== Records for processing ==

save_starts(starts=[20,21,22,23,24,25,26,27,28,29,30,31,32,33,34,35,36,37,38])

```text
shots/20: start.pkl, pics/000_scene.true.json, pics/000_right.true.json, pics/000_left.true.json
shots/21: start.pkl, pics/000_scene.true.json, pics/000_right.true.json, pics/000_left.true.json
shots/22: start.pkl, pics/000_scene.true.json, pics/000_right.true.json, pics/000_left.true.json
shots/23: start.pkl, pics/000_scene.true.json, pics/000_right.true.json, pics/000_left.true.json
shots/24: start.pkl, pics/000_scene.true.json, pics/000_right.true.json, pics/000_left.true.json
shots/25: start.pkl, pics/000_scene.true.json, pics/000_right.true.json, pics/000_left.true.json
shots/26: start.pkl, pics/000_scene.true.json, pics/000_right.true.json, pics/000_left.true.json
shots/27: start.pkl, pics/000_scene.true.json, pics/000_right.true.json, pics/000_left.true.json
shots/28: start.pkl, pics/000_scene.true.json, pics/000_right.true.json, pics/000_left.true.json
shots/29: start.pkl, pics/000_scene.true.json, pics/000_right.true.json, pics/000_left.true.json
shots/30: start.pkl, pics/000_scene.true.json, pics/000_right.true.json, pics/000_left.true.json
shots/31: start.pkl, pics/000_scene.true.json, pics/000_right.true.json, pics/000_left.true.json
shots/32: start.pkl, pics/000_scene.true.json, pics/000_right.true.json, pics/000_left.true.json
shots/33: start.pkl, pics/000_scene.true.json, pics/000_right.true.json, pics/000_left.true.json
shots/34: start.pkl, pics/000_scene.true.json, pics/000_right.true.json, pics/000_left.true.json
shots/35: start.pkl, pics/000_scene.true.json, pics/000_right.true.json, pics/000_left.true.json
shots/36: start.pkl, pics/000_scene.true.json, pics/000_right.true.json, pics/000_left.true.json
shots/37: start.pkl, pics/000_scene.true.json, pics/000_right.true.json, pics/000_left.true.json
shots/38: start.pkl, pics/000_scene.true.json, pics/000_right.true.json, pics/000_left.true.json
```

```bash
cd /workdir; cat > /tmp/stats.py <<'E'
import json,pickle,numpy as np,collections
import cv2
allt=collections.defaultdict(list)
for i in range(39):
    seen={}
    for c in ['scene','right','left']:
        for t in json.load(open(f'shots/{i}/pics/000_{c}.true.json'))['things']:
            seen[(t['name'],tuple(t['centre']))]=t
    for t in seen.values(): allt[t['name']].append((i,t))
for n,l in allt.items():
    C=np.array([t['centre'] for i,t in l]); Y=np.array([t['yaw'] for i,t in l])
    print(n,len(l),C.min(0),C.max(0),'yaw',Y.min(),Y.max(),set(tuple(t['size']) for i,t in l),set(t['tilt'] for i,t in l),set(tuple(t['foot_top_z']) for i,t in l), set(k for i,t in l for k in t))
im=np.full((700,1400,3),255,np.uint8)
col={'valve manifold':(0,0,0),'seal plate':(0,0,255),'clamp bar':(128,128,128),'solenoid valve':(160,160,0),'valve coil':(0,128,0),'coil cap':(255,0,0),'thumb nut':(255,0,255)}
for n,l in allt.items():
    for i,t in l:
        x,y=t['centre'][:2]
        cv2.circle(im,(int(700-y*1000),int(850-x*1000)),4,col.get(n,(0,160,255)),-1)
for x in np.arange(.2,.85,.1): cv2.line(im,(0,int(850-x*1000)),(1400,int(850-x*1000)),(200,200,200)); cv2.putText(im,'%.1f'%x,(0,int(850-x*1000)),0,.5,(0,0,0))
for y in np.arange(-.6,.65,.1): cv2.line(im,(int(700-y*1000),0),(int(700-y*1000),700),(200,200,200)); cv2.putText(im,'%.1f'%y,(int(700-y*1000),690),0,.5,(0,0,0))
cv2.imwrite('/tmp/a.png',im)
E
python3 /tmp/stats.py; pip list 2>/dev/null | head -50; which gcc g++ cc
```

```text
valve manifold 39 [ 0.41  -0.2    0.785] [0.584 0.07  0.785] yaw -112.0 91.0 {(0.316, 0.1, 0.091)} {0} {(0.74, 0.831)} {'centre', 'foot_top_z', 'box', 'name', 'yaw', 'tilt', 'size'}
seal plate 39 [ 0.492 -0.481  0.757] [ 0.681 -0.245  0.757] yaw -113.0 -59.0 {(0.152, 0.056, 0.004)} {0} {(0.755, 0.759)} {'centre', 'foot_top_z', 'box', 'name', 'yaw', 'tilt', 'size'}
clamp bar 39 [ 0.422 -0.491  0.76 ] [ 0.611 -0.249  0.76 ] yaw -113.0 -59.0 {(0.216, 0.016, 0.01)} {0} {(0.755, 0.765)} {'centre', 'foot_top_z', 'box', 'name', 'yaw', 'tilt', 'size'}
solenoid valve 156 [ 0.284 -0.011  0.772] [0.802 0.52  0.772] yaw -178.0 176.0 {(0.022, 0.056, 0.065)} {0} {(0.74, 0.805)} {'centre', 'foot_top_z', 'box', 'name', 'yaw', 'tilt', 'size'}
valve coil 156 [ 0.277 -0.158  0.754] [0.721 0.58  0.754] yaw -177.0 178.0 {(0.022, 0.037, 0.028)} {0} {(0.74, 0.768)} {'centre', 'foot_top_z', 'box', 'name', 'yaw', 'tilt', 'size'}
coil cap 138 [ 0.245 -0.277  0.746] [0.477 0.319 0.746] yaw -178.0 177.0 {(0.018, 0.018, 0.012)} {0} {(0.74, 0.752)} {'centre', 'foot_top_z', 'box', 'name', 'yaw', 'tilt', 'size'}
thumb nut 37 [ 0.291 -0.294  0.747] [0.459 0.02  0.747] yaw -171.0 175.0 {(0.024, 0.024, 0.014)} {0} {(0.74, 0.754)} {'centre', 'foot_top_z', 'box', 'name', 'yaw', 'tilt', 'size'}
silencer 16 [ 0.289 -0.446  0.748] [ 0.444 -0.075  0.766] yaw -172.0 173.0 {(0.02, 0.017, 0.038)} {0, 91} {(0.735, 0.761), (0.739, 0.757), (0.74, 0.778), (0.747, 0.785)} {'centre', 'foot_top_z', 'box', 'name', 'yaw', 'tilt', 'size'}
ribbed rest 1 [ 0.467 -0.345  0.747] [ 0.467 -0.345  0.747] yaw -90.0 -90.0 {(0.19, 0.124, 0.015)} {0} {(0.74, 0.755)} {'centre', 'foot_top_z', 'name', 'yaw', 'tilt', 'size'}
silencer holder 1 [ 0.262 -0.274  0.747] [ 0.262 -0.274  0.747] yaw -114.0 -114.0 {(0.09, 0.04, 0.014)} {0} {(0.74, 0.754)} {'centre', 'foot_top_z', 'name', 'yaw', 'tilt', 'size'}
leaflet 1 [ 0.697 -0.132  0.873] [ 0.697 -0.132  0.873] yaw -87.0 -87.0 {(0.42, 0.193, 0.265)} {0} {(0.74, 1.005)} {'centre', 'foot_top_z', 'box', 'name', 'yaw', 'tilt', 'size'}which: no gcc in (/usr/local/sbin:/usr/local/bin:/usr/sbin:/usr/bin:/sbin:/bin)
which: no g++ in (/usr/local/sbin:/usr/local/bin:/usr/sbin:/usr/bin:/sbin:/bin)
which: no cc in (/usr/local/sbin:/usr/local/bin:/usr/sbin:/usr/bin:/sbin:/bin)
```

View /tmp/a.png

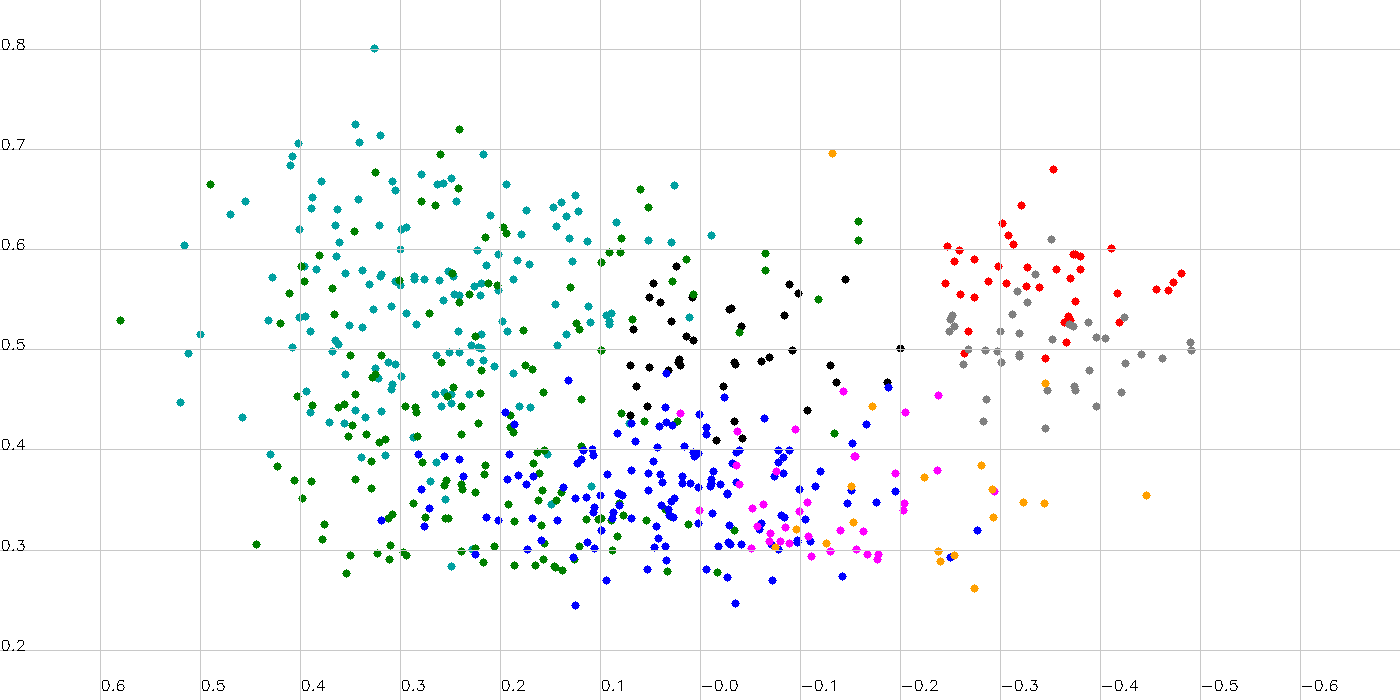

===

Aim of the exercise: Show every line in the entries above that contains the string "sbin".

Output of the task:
leaflet 1 [ 0.697 -0.132  0.873] [ 0.697 -0.132  0.873] yaw -87.0 -87.0 {(0.42, 0.193, 0.265)} {0} {(0.74, 1.005)} {'centre', 'foot_top_z', 'box', 'name', 'yaw', 'tilt', 'size'}which: no gcc in (/usr/local/sbin:/usr/local/bin:/usr/sbin:/usr/bin:/sbin:/bin)
which: no g++ in (/usr/local/sbin:/usr/local/bin:/usr/sbin:/usr/bin:/sbin:/bin)
which: no cc in (/usr/local/sbin:/usr/local/bin:/usr/sbin:/usr/bin:/sbin:/bin)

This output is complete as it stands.